In Flagler, cancer was a very close second-leading cause of death (after heart disease) in the 2019-21 span, according to the Florida Department of Health. Flagler’s cancer dearth rate was 156.8 per 100,000 people during that span, compared to 137.7 for Florida. The county has the 37th highest incidence of cancer in the state, out of 67 counties. The population has been aging, and as it does, the cancer rate is expected to increase–cancer-fighting advances notwithstanding.
In 2017 AdventHealth Palm Coast invested $4.5 million in what’s called True Beam radiation, providing provides pinpoint accuracy in the to treatment of malignant lesions and expediting treatment. What would have taken 40 to 50 sessions could be reduced to 10, lessening exposure to radiation and shortening the slow-burn, debilitating effects on patients. Now, even that’s about to improve.

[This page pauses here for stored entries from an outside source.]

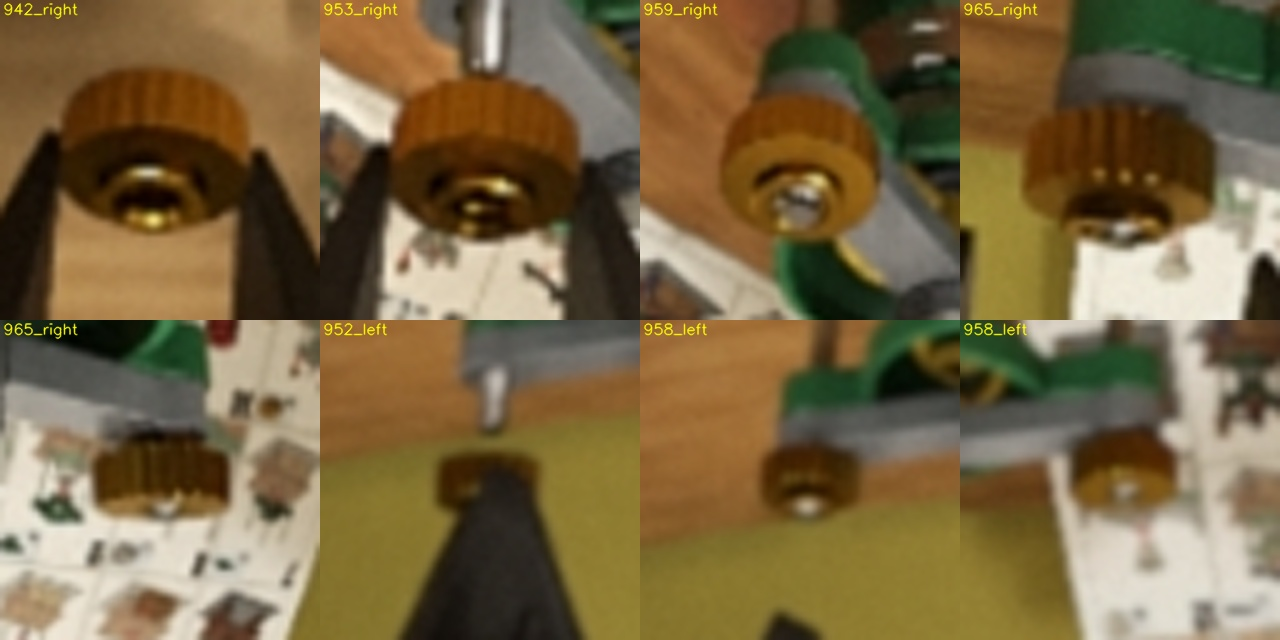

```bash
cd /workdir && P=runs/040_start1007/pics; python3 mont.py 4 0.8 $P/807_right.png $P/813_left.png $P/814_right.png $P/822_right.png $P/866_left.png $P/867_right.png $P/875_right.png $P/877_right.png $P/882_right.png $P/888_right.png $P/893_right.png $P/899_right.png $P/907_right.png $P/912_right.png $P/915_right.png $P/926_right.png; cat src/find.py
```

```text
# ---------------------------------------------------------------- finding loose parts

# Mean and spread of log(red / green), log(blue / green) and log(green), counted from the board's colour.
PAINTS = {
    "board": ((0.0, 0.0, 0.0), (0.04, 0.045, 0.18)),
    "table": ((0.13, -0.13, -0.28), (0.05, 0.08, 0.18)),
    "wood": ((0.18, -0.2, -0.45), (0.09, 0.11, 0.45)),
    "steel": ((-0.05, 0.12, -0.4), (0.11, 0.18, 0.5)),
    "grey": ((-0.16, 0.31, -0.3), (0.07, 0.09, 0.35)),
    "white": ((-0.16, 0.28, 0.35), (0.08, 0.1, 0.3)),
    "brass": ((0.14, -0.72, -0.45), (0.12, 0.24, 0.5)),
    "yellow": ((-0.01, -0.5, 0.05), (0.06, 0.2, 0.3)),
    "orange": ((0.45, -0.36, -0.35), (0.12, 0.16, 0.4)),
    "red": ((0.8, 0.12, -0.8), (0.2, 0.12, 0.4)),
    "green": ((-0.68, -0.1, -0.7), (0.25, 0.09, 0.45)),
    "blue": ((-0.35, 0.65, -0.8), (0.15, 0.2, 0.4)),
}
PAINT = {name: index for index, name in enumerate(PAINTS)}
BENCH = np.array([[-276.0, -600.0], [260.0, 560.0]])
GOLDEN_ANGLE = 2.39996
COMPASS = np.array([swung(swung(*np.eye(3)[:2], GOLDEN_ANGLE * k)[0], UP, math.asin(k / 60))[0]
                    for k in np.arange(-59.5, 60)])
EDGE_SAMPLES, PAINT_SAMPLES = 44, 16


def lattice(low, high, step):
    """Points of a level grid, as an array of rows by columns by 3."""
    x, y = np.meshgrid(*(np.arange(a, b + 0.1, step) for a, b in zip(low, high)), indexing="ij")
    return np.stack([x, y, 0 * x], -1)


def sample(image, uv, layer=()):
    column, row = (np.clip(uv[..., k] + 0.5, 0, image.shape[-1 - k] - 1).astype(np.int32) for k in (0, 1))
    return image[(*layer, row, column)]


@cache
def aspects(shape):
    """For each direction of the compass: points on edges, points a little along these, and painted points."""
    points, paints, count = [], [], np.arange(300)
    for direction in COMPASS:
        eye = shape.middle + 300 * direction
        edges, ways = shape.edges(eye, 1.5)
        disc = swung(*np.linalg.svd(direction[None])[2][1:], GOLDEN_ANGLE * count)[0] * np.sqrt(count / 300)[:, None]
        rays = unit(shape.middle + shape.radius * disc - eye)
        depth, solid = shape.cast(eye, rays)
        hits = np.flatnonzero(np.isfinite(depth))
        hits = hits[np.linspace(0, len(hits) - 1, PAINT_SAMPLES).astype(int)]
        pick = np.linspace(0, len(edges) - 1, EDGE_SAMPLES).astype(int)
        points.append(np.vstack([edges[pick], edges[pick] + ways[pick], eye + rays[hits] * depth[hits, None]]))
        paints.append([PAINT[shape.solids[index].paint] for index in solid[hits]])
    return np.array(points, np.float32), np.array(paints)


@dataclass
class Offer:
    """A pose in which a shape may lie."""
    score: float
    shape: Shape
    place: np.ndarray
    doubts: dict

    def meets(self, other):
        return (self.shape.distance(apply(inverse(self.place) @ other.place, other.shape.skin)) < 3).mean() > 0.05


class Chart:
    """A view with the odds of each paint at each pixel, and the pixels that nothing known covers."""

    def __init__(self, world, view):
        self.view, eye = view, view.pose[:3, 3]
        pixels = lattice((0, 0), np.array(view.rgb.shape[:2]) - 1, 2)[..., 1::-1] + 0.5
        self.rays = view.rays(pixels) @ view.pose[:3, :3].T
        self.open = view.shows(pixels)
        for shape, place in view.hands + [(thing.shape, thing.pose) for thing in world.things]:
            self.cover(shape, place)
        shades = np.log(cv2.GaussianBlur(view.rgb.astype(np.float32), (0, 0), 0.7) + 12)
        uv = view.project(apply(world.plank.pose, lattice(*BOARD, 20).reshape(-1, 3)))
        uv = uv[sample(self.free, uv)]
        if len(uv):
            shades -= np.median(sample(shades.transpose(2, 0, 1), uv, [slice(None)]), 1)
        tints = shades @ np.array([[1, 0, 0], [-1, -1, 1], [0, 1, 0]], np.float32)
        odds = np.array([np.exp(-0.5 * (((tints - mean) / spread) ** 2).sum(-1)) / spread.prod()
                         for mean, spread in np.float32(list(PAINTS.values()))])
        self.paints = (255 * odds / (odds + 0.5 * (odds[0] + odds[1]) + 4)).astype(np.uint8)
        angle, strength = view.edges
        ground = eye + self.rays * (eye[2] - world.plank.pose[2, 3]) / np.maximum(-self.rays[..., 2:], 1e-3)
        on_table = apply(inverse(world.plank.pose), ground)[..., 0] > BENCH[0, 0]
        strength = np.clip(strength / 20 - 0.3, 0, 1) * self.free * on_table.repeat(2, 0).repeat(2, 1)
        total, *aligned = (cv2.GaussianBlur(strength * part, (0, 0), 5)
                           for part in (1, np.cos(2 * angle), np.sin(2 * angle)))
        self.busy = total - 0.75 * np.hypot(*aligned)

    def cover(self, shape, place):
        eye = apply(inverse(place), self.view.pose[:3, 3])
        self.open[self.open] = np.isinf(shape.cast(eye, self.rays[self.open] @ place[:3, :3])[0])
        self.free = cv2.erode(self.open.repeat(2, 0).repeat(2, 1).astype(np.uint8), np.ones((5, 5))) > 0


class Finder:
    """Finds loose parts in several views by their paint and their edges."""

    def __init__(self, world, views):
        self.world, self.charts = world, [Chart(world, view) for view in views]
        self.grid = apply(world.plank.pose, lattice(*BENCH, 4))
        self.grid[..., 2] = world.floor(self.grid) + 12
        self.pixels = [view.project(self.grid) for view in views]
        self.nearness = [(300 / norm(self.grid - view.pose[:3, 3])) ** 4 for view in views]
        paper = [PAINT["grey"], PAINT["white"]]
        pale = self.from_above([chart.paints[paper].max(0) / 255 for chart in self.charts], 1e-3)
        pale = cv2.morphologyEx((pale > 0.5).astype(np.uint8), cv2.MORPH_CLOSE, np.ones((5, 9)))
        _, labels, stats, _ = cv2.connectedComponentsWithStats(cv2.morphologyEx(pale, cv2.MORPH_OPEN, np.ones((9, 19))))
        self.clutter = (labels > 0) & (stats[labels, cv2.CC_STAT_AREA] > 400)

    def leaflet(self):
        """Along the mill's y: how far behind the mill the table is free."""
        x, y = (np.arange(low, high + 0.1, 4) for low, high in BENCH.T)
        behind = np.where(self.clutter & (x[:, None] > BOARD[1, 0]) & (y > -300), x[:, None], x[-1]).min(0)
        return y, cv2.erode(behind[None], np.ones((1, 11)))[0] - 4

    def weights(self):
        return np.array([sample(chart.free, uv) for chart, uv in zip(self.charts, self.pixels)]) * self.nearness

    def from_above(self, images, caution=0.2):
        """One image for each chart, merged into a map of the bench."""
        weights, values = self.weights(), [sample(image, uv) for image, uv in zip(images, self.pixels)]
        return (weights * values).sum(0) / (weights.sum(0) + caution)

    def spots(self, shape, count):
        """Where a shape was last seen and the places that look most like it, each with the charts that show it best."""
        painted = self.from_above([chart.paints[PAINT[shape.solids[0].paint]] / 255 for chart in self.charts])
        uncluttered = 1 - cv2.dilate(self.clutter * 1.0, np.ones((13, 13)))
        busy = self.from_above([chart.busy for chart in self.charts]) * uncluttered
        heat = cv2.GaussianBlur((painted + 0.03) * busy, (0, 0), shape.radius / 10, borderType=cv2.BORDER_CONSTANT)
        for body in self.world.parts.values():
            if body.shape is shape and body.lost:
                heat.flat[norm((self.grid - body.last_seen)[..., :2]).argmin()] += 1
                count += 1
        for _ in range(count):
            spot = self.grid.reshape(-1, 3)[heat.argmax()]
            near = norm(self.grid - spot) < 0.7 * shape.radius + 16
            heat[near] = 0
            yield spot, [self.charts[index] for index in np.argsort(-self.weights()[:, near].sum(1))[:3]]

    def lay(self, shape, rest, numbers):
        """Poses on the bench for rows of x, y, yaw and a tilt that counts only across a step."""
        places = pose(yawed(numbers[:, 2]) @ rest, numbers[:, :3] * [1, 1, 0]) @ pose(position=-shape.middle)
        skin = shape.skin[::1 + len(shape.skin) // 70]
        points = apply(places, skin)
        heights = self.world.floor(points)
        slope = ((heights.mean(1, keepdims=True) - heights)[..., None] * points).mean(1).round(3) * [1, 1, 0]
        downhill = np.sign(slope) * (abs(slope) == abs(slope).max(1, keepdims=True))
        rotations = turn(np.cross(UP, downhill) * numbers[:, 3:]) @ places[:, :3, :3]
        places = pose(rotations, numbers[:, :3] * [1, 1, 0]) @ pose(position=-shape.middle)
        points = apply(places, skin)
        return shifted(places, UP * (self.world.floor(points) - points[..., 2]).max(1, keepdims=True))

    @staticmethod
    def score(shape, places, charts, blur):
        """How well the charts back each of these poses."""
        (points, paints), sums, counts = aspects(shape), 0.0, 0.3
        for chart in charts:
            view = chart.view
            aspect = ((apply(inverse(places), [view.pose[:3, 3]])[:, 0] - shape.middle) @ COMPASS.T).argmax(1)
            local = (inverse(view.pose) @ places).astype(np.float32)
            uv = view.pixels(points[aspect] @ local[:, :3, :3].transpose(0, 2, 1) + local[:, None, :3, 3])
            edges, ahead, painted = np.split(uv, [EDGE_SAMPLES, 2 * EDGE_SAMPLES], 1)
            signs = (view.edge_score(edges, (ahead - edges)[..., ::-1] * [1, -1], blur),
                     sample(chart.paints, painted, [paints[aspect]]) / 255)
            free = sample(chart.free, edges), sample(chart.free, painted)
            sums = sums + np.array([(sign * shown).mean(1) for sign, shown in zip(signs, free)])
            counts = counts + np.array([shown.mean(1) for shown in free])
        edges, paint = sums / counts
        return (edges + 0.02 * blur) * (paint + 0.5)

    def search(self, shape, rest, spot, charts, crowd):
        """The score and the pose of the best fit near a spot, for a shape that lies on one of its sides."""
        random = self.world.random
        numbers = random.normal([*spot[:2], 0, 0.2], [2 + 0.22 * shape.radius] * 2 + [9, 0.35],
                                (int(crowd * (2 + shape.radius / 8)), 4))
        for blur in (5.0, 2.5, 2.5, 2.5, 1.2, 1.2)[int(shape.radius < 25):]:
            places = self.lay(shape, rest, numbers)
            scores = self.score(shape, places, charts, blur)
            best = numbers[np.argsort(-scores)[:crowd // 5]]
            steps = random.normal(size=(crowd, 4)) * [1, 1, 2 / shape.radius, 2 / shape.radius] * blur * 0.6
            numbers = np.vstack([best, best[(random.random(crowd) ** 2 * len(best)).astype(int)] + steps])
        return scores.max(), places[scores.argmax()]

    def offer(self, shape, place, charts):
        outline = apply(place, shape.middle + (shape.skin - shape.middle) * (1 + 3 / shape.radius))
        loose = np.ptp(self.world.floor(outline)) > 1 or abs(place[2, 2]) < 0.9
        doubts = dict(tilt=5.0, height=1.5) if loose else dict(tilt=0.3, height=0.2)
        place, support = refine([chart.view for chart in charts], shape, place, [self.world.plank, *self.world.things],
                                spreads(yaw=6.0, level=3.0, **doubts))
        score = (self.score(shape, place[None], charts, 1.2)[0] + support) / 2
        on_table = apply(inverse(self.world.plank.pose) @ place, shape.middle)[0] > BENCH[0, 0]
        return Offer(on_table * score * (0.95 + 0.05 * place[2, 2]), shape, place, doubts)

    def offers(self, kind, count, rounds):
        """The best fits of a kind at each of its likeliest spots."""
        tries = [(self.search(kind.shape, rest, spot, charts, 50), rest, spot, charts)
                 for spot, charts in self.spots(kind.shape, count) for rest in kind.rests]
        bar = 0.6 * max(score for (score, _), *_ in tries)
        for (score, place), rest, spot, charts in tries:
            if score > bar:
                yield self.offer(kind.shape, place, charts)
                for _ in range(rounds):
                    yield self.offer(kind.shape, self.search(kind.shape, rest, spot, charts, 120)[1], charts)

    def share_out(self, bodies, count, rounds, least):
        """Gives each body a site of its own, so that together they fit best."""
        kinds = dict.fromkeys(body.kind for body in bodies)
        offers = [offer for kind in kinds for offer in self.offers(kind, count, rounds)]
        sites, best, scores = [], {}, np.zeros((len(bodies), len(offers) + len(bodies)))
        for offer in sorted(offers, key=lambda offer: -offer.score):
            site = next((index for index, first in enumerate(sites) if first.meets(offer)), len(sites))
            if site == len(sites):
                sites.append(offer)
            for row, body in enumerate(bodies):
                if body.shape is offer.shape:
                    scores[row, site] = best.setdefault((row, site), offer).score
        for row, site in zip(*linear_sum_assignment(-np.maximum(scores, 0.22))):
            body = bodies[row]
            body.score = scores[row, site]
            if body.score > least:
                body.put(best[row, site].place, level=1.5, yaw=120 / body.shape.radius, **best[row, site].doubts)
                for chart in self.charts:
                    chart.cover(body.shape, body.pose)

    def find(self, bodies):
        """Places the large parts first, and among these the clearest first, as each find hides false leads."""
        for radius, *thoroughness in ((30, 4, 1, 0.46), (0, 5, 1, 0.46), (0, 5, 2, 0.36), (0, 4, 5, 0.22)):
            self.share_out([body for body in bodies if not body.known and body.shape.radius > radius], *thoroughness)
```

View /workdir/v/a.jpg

“There will be a piece of equipment equivalent to the True Beam that we have,” Wally De Aquino, president and CEO of AdventHealth Palm Coast Parkway, said. “But it’s a newer technology. It can treat patients faster.” He called it “a huge investment.”
As for what will become of the space currently used in the main hospital building for the cancer center, a space analysis is ongoing, De Aquino said, to determine what services will be provided there. Early discussions are focusing on imaging services, the cardiac catheterization lab and cath rehab, and other opportunities.
There continues to be other possibilities for the 100-acre campus as well, which still has numerous buildable parcels, although Bales-Chubb, who oversees the Flagler-St. Johns market, said eyes might be looking north: “We are exploring what services might be provided up in the St. John’s market area,” she said–which does not necessarily mean in St. Johns, but would also include northern Palm Coast and north Flagler, which currently tends to look to St. Johns for its health care needs. “And so I can tell you that we are exploring what services we might be able to bring to that community to enhance their health care.”
AdventHealth conducts an annual Health Needs assessment to determine what the communities’ needs are and what health care services to focus on.